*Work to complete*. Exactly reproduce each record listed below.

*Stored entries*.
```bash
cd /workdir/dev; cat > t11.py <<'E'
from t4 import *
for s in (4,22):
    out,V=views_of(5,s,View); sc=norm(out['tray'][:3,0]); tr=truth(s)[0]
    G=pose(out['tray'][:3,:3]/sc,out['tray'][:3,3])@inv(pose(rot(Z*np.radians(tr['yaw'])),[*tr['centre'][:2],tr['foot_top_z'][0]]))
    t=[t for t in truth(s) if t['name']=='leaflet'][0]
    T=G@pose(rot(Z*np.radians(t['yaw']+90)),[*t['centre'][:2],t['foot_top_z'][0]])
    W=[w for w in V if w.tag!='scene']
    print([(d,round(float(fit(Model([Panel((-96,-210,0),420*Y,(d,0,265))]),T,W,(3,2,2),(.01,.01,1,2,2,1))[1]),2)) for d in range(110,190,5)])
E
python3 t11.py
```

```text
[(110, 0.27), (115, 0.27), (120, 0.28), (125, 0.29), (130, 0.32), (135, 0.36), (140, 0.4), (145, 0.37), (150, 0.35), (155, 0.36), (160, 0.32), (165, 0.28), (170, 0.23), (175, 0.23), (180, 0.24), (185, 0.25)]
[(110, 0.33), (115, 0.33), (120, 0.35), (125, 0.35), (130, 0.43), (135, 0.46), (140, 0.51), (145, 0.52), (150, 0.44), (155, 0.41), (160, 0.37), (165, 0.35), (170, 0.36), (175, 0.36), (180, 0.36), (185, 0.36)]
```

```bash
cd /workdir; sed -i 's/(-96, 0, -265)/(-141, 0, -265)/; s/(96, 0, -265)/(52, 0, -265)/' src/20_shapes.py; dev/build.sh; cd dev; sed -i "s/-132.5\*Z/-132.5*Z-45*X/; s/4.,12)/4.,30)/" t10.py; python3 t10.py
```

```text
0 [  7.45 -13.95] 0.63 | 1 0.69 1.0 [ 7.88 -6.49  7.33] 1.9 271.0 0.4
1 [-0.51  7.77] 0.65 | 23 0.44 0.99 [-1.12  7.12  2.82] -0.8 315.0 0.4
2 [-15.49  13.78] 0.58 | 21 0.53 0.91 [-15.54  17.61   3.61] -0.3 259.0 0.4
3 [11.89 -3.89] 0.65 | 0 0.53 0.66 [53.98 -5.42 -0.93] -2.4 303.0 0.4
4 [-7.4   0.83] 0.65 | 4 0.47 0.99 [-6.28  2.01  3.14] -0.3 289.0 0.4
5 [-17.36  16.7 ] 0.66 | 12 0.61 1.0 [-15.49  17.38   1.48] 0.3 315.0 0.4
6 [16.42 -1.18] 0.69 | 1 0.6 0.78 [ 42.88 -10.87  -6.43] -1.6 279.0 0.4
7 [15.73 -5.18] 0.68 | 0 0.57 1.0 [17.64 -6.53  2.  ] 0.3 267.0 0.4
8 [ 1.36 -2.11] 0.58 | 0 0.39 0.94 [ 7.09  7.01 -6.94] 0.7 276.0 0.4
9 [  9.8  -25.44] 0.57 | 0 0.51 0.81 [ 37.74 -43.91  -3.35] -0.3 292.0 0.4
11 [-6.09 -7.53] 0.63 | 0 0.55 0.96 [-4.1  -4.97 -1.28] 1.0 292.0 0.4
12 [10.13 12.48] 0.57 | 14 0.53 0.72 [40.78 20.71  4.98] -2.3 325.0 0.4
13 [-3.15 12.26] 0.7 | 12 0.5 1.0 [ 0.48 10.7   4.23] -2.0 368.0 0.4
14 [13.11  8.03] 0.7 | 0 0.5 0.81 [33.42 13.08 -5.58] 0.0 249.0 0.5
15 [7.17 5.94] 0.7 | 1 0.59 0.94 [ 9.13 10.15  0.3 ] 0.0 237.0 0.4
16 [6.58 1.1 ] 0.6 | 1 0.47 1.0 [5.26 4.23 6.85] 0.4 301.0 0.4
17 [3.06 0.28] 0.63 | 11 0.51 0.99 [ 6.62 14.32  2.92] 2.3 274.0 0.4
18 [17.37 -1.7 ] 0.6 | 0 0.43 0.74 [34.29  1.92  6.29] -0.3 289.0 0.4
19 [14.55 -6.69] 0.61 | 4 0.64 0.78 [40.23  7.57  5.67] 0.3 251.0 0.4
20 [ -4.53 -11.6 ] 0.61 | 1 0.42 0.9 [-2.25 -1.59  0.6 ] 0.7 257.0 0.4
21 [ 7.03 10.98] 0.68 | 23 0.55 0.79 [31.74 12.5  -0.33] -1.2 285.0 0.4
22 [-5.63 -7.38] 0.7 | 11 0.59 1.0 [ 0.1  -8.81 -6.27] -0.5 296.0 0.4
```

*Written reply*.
```bash
cd /workdir/dev; cat > t11.py <<'E'
from t4 import *
for s in (4,22):
    out,V=views_of(5,s,View); sc=norm(out['tray'][:3,0]); tr=truth(s)[0]
    G=pose(out['tray'][:3,:3]/sc,out['tray'][:3,3])@inv(pose(rot(Z*np.radians(tr['yaw'])),[*tr['centre'][:2],tr['foot_top_z'][0]]))
    t=[t for t in truth(s) if t['name']=='leaflet'][0]
    T=G@pose(rot(Z*np.radians(t['yaw']+90)),[*t['centre'][:2],t['foot_top_z'][0]])
    W=[w for w in V if w.tag!='scene']
    print([(d,round(float(fit(Model([Panel((-96,-210,0),420*Y,(d,0,265))]),T,W,(3,2,2),(.01,.01,1,2,2,1))[1]),2)) for d in range(110,190,5)])
E
python3 t11.py
```

```text
[(110, 0.27), (115, 0.27), (120, 0.28), (125, 0.29), (130, 0.32), (135, 0.36), (140, 0.4), (145, 0.37), (150, 0.35), (155, 0.36), (160, 0.32), (165, 0.28), (170, 0.23), (175, 0.23), (180, 0.24), (185, 0.25)]
[(110, 0.33), (115, 0.33), (120, 0.35), (125, 0.35), (130, 0.43), (135, 0.46), (140, 0.51), (145, 0.52), (150, 0.44), (155, 0.41), (160, 0.37), (165, 0.35), (170, 0.36), (175, 0.36), (180, 0.36), (185, 0.36)]
```

```bash
cd /workdir; sed -i 's/(-96, 0, -265)/(-141, 0, -265)/; s/(96, 0, -265)/(52, 0, -265)/' src/20_shapes.py; dev/build.sh; cd dev; sed -i "s/-132.5\*Z/-132.5*Z-45*X/; s/4.,12)/4.,30)/" t10.py; python3 t10.py
```

```text
0 [  7.45 -13.95] 0.63 | 1 0.69 1.0 [ 7.88 -6.49  7.33] 1.9 271.0 0.4
1 [-0.51  7.77] 0.65 | 23 0.44 0.99 [-1.12  7.12  2.82] -0.8 315.0 0.4
2 [-15.49  13.78] 0.58 | 21 0.53 0.91 [-15.54  17.61   3.61] -0.3 259.0 0.4
3 [11.89 -3.89] 0.65 | 0 0.53 0.66 [53.98 -5.42 -0.93] -2.4 303.0 0.4
4 [-7.4   0.83] 0.65 | 4 0.47 0.99 [-6.28  2.01  3.14] -0.3 289.0 0.4
5 [-17.36  16.7 ] 0.66 | 12 0.61 1.0 [-15.49  17.38   1.48] 0.3 315.0 0.4
6 [16.42 -1.18] 0.69 | 1 0.6 0.78 [ 42.88 -10.87  -6.43] -1.6 279.0 0.4
7 [15.73 -5.18] 0.68 | 0 0.57 1.0 [17.64 -6.53  2.  ] 0.3 267.0 0.4
8 [ 1.36 -2.11] 0.58 | 0 0.39 0.94 [ 7.09  7.01 -6.94] 0.7 276.0 0.4
9 [  9.8  -25.44] 0.57 | 0 0.51 0.81 [ 37.74 -43.91  -3.35] -0.3 292.0 0.4
11 [-6.09 -7.53] 0.63 | 0 0.55 0.96 [-4.1  -4.97 -1.28] 1.0 292.0 0.4
12 [10.13 12.48] 0.57 | 14 0.53 0.72 [40.78 20.71  4.98] -2.3 325.0 0.4
13 [-3.15 12.26] 0.7 | 12 0.5 1.0 [ 0.48 10.7   4.23] -2.0 368.0 0.4
14 [13.11  8.03] 0.7 | 0 0.5 0.81 [33.42 13.08 -5.58] 0.0 249.0 0.5
15 [7.17 5.94] 0.7 | 1 0.59 0.94 [ 9.13 10.15  0.3 ] 0.0 237.0 0.4
16 [6.58 1.1 ] 0.6 | 1 0.47 1.0 [5.26 4.23 6.85] 0.4 301.0 0.4
17 [3.06 0.28] 0.63 | 11 0.51 0.99 [ 6.62 14.32  2.92] 2.3 274.0 0.4
18 [17.37 -1.7 ] 0.6 | 0 0.43 0.74 [34.29  1.92  6.29] -0.3 289.0 0.4
19 [14.55 -6.69] 0.61 | 4 0.64 0.78 [40.23  7.57  5.67] 0.3 251.0 0.4
20 [ -4.53 -11.6 ] 0.61 | 1 0.42 0.9 [-2.25 -1.59  0.6 ] 0.7 257.0 0.4
21 [ 7.03 10.98] 0.68 | 23 0.55 0.79 [31.74 12.5  -0.33] -1.2 285.0 0.4
22 [-5.63 -7.38] 0.7 | 11 0.59 1.0 [ 0.1  -8.81 -6.27] -0.5 296.0 0.4
```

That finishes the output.